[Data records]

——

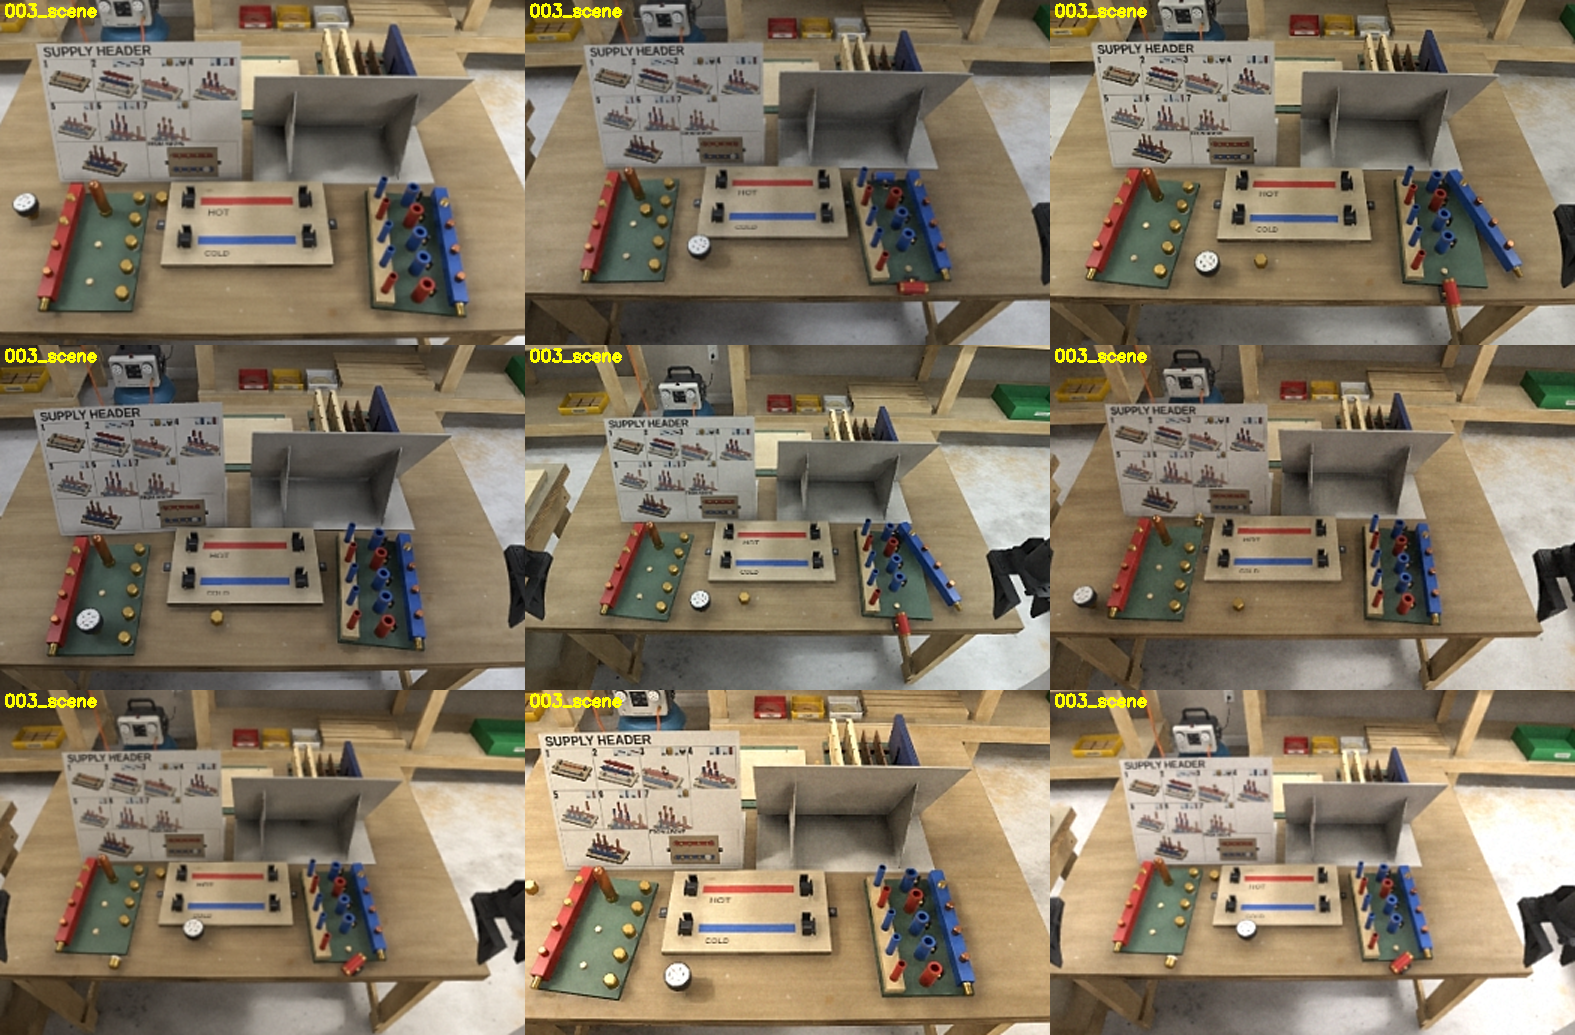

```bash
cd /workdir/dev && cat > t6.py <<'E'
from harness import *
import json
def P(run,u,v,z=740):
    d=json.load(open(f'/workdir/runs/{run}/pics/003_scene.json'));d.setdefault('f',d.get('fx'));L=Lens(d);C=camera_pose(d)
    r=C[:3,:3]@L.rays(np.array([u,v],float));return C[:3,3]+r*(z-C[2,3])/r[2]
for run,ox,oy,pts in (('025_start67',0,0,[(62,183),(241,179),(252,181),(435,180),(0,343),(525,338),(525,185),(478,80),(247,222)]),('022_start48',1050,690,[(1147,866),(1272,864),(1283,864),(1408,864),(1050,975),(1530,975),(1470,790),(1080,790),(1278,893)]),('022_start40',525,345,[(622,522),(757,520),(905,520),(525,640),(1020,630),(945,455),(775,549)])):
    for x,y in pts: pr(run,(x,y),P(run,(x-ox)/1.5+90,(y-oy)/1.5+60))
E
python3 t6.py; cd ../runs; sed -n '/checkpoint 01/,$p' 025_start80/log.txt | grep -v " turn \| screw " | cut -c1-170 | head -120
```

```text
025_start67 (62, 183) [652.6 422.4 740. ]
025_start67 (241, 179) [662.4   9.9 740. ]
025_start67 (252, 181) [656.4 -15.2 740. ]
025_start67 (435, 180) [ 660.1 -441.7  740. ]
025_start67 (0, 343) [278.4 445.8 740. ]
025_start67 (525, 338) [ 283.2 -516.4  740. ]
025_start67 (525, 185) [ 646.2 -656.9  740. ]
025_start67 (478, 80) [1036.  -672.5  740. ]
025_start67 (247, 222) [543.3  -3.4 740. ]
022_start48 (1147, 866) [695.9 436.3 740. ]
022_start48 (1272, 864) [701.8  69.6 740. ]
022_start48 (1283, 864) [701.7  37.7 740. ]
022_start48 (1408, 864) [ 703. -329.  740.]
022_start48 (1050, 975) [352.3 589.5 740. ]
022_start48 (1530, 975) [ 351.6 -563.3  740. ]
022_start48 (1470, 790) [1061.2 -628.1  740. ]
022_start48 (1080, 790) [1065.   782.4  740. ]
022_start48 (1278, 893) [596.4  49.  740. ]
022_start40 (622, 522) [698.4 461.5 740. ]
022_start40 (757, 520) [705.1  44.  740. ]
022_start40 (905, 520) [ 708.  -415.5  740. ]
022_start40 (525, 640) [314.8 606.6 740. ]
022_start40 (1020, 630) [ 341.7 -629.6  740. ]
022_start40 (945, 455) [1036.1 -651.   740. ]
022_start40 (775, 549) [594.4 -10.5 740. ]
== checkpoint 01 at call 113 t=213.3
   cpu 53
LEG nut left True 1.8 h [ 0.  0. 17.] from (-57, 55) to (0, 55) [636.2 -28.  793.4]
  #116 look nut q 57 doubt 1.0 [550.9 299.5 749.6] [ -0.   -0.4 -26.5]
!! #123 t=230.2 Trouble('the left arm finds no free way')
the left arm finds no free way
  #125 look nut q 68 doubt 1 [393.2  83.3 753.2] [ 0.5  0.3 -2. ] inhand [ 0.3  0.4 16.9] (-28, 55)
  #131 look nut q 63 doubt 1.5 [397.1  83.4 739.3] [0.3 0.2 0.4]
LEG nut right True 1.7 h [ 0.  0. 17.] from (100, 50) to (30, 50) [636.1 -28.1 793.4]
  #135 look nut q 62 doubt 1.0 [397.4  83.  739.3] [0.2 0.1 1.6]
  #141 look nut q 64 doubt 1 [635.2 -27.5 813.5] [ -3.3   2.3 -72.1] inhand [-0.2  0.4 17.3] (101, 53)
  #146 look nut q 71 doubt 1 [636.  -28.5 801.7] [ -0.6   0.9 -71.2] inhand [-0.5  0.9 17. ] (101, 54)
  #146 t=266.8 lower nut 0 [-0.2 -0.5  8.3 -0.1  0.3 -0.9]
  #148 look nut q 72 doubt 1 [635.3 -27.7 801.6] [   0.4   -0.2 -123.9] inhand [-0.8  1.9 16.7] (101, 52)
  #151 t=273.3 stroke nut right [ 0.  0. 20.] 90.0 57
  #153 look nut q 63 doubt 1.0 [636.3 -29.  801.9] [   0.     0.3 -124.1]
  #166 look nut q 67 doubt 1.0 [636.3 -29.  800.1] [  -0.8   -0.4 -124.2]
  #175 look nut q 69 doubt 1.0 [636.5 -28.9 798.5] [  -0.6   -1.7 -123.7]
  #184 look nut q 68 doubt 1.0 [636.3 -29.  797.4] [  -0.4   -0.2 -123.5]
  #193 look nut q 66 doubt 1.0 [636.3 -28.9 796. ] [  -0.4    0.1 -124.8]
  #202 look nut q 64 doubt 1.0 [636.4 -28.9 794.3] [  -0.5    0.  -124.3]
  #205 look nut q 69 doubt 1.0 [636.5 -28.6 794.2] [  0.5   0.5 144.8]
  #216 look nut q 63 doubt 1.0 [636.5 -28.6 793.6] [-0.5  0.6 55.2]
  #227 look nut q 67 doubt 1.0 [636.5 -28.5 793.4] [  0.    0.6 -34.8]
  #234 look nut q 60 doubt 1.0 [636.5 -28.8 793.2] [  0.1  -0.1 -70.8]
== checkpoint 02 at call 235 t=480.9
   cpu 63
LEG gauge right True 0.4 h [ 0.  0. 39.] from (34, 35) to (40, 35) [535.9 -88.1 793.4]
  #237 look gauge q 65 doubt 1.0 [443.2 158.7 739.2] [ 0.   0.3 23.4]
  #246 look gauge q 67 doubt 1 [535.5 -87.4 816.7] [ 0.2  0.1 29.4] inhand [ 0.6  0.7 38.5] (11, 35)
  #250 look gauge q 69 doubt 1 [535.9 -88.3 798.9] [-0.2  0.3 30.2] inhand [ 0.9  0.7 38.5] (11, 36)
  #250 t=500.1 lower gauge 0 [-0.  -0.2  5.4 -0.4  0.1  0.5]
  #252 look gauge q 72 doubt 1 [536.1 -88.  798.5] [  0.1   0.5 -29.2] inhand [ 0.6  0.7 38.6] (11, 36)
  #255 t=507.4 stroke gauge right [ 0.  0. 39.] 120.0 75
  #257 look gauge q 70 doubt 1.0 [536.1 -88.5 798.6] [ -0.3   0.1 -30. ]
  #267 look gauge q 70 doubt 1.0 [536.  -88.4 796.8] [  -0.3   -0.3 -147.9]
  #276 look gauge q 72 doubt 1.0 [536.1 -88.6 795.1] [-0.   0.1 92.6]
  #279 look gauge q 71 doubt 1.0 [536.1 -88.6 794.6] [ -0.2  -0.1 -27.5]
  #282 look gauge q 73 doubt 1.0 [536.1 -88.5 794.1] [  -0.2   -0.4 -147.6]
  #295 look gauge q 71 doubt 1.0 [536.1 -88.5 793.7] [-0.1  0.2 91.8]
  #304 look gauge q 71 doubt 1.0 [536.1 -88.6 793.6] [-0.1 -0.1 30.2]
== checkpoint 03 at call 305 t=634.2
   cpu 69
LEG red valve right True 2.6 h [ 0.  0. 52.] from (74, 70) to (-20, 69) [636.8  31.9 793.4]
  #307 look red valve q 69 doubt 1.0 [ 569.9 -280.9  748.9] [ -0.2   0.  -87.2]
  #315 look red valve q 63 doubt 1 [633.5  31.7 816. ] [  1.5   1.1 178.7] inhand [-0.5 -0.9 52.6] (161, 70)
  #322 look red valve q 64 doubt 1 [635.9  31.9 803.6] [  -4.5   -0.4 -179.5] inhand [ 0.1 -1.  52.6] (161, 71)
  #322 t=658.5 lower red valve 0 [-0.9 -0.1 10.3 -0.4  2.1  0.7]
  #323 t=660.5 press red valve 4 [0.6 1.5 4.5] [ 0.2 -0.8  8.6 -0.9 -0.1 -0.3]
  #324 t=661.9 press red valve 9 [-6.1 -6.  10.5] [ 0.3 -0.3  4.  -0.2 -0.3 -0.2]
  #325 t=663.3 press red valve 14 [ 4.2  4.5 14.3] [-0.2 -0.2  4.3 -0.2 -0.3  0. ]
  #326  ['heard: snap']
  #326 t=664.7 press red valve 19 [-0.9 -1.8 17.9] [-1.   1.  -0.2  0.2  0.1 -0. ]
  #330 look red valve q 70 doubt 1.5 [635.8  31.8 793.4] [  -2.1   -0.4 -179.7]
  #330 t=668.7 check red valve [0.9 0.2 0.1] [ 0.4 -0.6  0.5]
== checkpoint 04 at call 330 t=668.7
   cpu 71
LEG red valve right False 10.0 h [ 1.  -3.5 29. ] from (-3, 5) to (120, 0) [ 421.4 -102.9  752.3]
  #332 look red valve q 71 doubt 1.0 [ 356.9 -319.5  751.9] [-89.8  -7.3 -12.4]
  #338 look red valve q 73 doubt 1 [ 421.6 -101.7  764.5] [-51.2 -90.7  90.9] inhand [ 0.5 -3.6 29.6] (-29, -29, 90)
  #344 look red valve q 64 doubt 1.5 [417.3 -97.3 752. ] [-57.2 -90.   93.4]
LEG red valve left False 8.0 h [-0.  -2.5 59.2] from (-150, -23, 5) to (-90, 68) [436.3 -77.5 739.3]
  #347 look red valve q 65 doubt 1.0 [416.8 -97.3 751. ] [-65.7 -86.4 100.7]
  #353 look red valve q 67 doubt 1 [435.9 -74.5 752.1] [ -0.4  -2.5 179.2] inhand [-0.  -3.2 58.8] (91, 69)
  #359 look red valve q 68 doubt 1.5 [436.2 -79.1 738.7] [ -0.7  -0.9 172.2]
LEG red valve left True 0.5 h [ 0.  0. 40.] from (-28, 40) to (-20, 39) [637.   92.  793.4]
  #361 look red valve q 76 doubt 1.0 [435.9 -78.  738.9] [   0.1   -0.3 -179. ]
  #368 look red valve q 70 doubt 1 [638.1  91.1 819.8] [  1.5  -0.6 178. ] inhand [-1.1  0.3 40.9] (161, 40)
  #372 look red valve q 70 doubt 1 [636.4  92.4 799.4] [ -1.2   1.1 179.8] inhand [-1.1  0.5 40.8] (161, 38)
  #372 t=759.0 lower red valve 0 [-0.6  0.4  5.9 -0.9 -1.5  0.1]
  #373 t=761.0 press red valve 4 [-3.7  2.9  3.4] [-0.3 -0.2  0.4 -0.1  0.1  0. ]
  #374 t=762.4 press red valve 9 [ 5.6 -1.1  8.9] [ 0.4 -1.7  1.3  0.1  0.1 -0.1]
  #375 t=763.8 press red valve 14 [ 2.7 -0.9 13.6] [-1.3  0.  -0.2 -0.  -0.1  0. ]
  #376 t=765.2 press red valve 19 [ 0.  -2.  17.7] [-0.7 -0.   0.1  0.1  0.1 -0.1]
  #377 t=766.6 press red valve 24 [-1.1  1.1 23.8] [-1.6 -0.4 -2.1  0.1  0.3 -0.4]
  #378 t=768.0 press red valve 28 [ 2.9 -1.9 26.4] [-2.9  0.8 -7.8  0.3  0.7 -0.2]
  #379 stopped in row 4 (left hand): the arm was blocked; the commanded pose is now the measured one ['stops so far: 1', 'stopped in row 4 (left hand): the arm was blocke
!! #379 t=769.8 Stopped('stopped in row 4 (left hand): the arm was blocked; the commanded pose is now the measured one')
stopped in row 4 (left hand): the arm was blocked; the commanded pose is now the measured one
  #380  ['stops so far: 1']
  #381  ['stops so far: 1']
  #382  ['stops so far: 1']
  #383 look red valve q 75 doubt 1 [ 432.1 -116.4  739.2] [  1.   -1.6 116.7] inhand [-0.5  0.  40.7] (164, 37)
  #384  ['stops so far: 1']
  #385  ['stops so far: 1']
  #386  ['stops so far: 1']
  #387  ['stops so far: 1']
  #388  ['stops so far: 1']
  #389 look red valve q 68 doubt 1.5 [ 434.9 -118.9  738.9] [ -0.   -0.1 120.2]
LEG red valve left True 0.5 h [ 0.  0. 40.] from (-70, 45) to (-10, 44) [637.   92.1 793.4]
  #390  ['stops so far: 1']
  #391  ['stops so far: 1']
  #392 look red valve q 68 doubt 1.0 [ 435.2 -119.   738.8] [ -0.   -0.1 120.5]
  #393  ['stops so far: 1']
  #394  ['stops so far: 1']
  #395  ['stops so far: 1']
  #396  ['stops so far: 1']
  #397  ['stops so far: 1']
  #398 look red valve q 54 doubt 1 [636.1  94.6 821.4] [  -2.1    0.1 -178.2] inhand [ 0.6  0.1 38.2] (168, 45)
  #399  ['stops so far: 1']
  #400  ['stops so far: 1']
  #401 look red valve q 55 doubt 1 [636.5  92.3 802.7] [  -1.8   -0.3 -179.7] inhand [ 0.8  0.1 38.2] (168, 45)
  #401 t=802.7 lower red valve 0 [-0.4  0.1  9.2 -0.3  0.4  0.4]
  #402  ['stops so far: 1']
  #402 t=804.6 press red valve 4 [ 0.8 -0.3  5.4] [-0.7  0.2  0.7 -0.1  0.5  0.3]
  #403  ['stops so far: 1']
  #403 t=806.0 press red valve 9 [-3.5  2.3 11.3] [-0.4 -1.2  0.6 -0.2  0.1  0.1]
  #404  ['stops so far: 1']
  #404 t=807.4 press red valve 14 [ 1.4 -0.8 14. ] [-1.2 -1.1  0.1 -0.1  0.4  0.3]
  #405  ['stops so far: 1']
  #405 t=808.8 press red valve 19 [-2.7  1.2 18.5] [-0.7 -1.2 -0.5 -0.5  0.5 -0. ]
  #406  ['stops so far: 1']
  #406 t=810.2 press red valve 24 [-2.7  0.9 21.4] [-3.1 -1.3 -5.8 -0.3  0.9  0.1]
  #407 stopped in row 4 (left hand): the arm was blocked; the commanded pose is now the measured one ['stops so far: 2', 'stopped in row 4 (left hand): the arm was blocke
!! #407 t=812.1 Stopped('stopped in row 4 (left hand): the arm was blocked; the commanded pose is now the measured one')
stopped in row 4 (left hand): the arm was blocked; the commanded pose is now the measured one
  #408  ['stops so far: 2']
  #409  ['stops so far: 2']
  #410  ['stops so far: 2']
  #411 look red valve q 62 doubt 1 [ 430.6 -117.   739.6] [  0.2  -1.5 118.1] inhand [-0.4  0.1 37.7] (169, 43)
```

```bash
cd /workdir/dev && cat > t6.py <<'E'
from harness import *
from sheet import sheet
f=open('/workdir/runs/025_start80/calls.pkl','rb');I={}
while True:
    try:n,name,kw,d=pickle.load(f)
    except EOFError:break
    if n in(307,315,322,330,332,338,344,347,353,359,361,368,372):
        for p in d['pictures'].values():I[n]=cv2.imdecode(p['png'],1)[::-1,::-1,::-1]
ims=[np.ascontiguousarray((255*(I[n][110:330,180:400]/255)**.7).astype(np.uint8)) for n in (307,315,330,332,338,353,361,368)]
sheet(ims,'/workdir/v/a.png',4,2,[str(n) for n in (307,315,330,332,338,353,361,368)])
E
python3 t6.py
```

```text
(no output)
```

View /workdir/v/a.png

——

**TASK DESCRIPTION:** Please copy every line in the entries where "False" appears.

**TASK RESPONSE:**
LEG red valve right False 10.0 h [ 1.  -3.5 29. ] from (-3, 5) to (120, 0) [ 421.4 -102.9  752.3]
LEG red valve left False 8.0 h [-0.  -2.5 59.2] from (-150, -23, 5) to (-90, 68) [436.3 -77.5 739.3]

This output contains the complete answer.